I stared at her. “How?”
“Those dreams you had of Ahrian’s world. She couldn’t have described all the details to you, and you couldn’t have imagined all the rest of them exactly right. Someone who had been there would know. If the dreams were wrong, then Ahrian told the truth and they were nothing worse than dreams. But if they were right—all right—then they weren’t dreams but memories from Ahrian’s own mind, mixed in with the awful things she was sending to torture you.”
I remembered that I hadn’t had a single glimpse of that world since I mentioned it to Ahrian, which seemed an odd coincidence.
“Even so, how could she know how I felt about space? How could she—Oh, all right. We’ll go ask David.”

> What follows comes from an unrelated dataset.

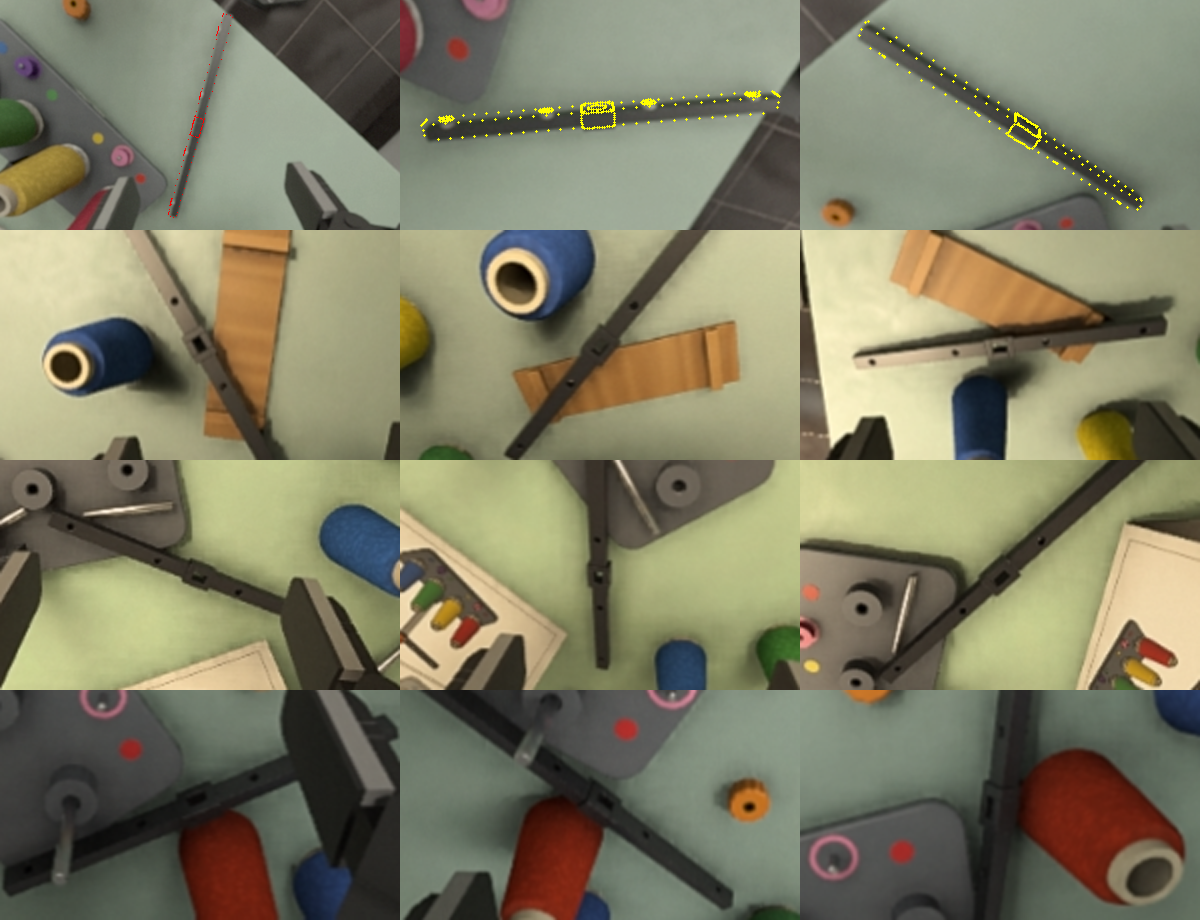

“No, not David! Not anyone who has anything to do with her. Besides, if she has some deep reason to hate David, he wouldn’t be likely to tell us, would he?”
“So that’s it. Don’t you think maybe your reporter’s mind is running away with you?”
“I’m trying to save your neck, you stubborn fool!” she snarled, between rage and tears.
I got up. “Come on, then. There’s Griffith—he’s observer on the Anson McQuarrie, and I know him fairly well.” It occurred to me suddenly that Griffith hadn’t been around since the night of the Anson McQuarrie’s landing, and I wondered why, since he had always been a good friend of David’s. For some reason, that unimportant fact made me as curious as a woman to know why.
Marthe’s car was in the drive. Ahrian called to us from the terrace, looking very lovely with her filmy skirts blowing around her and her hair full of those incredible purple gleamings in the sunlight. Marthe said she was going to take me for a drive, and Ahrian said it would do me good. They both smiled, and we drove away.
“Does she always wear that tiara?” asked Marthe.
“I don’t know. She wears it a lot. Why?”